On Tech Wire Asia’s Tech Means Business podcast, Ben Henshall the general manager for Southeast Asian markets at open source architecture specialist Red Hat, discussed how the market demand for ease of product accessibility made brick-and-mortar banks realize the role open source could play.

“If you [the bank] don’t have that ability to provide a decent experience and accessibility to financial service products through a digital means […] then, you’re going to be left behind,” said Henshall.

“And that requires the use and implementation of […] open-source, hybrid cloud secure architectures, software architectures, and systems.”

Having overcome the myths around open source, like the technology being untrustworthy and risky, traditional financial services are set to innovate faster, more cheaply and with more agility to produce competitive advantages like fraud detection, automated loan approvals, support bots, automated trading, and more.

The Monetary Authority of Singapore (MAS) is making open banking APIs available in the market, which can empower consumers to aggregate their banking, insurance, and investment data from across banks and financial institutions onto a single platform.

This could, in turn, allow for easier comparability and a higher level of competitiveness in Singapore’s banking industry, according to a DBS Group Research report. Henshall says the flexibility and interoperability of open source software allow the traditional players to quickly scale up their digital efforts, and to pursue innovative solutions, “but in a secure, reliable, stable, maintainable, certified way.”

The unbanked opportunity

Banks in Southeast Asia have some of the strictest and most archaic security and regulatory processes, and getting over those acceptance hurdles was eased by the potential represented by the unbanked masses in the region.

“That’s a huge market opportunity and you’ve got rising middle and rising low incomes and middle income […] you’ve got this massive explosion of SME lending, and high GDP growth rates, obviously pre-COVID, and I think that’ll pick up in the new, post-COVID world,” commented Red Hat’s Henshall. And the opportunity is not just about immediate financial gain, it’s about building better understanding of a valuable consumer-type through data, which can then enable banks to hone and enhance their products for a demanding new audience.
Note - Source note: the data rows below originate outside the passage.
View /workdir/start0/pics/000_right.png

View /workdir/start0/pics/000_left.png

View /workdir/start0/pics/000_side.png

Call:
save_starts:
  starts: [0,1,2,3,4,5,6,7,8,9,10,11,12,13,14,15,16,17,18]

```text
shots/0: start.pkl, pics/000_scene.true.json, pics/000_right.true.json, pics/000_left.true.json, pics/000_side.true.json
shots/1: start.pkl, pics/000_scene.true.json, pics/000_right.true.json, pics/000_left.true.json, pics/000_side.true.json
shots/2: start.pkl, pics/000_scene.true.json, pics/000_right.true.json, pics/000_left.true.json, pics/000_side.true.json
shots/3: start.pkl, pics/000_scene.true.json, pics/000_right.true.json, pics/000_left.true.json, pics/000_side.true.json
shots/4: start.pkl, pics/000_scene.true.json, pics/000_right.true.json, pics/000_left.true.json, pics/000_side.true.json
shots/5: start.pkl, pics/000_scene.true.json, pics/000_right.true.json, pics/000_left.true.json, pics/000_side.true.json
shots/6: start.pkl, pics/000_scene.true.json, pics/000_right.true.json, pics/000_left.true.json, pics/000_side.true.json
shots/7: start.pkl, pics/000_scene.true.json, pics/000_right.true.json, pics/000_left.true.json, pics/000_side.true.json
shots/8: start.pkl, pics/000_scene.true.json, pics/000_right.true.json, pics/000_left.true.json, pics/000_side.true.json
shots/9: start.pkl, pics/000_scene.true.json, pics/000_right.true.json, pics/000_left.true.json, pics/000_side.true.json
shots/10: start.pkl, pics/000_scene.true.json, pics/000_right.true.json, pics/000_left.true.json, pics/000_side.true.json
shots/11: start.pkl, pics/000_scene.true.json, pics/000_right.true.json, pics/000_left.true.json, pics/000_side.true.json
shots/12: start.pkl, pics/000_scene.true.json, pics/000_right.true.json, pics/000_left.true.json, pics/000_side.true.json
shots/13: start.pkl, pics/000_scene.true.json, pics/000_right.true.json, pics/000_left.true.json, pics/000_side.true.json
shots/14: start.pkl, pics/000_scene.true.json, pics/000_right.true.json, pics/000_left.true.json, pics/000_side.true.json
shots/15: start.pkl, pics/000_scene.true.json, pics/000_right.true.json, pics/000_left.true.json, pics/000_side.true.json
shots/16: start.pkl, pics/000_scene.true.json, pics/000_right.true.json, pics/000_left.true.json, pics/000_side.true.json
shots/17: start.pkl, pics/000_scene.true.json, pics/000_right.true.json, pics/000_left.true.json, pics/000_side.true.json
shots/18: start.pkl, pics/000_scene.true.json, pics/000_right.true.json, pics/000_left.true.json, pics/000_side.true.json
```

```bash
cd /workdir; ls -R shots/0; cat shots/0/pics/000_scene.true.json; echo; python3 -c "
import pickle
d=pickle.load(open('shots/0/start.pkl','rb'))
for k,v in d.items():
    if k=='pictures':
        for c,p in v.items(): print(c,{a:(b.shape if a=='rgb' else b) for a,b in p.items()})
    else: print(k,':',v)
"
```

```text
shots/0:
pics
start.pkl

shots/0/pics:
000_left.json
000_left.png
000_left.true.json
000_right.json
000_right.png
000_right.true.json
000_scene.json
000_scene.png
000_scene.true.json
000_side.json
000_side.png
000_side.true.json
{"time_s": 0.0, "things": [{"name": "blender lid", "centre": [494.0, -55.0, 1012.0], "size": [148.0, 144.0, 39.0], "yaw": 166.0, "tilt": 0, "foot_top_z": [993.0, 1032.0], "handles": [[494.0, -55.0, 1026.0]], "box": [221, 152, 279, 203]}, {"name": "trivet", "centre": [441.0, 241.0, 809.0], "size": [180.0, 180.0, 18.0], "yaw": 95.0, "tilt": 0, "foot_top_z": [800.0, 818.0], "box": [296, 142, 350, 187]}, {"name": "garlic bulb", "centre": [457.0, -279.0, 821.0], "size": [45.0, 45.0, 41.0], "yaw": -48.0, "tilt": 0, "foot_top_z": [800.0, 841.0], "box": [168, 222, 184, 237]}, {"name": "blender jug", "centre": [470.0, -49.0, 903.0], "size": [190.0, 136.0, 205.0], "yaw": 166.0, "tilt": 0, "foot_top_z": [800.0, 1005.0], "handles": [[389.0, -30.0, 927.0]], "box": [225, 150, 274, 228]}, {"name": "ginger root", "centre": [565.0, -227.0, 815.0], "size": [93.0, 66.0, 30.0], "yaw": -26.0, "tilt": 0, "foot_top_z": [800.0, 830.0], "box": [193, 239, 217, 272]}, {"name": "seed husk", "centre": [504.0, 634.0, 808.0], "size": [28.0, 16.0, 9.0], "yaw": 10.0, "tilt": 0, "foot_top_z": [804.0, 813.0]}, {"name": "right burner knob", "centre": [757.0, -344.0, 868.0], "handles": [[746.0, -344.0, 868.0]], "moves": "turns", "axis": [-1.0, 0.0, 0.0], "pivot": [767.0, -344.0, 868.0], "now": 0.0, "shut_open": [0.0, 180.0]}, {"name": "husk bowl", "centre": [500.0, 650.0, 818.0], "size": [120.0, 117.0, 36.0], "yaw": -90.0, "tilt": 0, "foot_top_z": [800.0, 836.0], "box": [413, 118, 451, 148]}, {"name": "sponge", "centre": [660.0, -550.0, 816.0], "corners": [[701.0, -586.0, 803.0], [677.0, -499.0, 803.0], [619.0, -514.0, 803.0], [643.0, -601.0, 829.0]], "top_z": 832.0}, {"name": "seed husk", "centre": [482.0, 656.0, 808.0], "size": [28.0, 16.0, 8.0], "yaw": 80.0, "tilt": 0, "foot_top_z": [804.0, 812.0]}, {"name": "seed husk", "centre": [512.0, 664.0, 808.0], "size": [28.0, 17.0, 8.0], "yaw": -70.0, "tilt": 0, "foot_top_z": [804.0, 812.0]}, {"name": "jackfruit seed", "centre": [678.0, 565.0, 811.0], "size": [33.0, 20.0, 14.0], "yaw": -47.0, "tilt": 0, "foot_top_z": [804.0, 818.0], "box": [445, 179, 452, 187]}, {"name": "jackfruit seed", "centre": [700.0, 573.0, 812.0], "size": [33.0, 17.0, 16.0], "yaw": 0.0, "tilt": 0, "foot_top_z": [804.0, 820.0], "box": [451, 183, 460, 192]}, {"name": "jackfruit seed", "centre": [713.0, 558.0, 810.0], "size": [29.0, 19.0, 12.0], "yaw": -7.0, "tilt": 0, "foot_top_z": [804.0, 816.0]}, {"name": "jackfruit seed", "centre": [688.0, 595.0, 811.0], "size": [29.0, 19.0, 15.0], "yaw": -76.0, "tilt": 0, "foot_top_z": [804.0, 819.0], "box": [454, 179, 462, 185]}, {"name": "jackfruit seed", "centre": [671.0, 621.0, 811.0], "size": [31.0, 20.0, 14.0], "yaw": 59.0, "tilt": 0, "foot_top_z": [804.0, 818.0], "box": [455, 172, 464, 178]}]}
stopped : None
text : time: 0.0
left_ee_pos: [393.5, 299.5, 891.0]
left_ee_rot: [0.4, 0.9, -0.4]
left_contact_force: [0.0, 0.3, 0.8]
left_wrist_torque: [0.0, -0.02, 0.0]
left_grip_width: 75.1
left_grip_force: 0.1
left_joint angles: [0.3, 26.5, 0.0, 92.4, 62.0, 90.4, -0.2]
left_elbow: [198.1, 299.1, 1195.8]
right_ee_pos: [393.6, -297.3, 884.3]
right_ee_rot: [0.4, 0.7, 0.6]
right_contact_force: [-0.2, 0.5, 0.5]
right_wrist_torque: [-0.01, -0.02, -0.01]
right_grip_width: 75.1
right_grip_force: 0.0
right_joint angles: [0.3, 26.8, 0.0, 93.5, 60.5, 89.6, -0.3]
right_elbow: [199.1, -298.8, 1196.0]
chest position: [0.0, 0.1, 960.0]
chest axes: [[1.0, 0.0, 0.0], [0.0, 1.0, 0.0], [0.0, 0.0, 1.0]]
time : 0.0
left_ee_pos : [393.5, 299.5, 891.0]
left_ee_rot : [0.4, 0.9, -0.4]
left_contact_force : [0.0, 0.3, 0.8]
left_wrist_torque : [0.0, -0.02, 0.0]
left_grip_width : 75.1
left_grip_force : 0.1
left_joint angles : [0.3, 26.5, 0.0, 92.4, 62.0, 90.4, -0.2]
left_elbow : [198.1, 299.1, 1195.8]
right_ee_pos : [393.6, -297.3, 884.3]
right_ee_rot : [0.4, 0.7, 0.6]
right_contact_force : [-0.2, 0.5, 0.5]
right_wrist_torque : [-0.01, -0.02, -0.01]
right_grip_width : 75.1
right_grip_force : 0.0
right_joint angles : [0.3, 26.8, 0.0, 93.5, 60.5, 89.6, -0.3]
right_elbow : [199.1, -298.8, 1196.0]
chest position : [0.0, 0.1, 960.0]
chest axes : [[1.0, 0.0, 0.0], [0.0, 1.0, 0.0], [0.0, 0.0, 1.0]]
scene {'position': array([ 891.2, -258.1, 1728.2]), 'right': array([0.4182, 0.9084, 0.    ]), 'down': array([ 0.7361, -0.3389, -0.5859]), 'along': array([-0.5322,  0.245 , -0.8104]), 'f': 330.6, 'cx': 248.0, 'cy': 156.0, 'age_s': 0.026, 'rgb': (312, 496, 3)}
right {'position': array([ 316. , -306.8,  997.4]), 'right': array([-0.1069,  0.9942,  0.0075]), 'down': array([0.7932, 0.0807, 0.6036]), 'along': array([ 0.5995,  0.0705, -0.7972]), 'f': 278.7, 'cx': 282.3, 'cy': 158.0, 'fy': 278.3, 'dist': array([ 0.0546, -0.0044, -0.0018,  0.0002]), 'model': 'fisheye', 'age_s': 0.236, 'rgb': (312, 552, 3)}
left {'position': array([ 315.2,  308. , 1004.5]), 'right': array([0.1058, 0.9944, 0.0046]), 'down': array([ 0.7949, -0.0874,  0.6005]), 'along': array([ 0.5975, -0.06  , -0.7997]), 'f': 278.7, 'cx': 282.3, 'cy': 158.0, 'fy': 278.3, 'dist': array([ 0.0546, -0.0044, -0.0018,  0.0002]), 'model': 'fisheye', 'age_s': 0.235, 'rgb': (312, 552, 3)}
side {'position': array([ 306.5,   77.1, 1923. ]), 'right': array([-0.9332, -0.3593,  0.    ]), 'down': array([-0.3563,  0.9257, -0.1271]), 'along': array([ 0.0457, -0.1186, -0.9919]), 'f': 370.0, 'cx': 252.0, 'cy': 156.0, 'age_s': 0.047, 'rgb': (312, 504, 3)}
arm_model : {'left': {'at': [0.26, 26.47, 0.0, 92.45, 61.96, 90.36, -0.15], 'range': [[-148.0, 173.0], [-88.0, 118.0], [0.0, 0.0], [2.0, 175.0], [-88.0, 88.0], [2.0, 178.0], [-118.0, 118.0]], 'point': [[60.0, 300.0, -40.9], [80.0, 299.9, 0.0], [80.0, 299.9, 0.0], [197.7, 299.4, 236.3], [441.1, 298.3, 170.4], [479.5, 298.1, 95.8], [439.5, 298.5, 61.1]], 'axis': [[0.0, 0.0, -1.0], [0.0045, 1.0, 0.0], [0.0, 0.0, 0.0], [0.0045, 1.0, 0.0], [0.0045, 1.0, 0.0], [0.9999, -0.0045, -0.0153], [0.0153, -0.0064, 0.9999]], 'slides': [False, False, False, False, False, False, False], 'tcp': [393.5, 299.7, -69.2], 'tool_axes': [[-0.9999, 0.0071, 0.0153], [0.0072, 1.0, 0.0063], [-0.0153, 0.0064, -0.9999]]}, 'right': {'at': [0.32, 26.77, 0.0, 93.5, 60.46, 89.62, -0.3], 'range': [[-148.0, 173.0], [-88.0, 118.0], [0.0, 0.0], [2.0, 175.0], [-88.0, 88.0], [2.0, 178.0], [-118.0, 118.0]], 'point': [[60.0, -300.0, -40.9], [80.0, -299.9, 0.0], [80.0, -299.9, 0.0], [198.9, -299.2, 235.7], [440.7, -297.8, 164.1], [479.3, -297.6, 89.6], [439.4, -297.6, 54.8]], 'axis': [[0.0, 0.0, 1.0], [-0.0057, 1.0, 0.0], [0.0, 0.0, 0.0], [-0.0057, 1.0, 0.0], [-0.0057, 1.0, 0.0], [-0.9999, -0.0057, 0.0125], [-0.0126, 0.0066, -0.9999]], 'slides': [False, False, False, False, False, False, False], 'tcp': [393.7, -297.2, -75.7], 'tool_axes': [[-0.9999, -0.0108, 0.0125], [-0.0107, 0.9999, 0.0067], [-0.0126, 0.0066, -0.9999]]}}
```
Gen Zs or millennials may not be highly profitable customers, but “my gosh, you get them in early and you give them good experience,” said Henshall. “You get the data from those transactions and the interactions. That’s really, really interesting.

“Definitely, the number of millennials or Gen Zs that are within the radius of Southeast Asia, the majority that live in that area constitutes a greater number of people than are employed in Western Europe or that are in North America!

“So they are a huge audience that is now pretty educated – highly educated – very aspirational, have access to a smartphone, and 4G or broadband, and their expectations of their service providers or consumers or brands that they use is very, very high.”

Increased acceptance and understanding of open source allows for other benefits as well, such as collaborating with partners who would otherwise be competitors and leveraging each other’s strengths to build out better financial products or a better IT strategy.

Today, older, established institutions such as HSBC, Deutsche Bank, or Barclays, are under huge pressure to change their ways, exploring agile practices that allow them to deliver new services or banking products faster digitally.

At the same time, banks are seeing growing competition from the very companies they want to work with, with companies like Google offering payment services.

“There’s this interesting co-operation and competitiveness where the banks are saying, ‘I want to partner with these cloud companies, but then also, actually tomorrow, they could be my direct competitor.”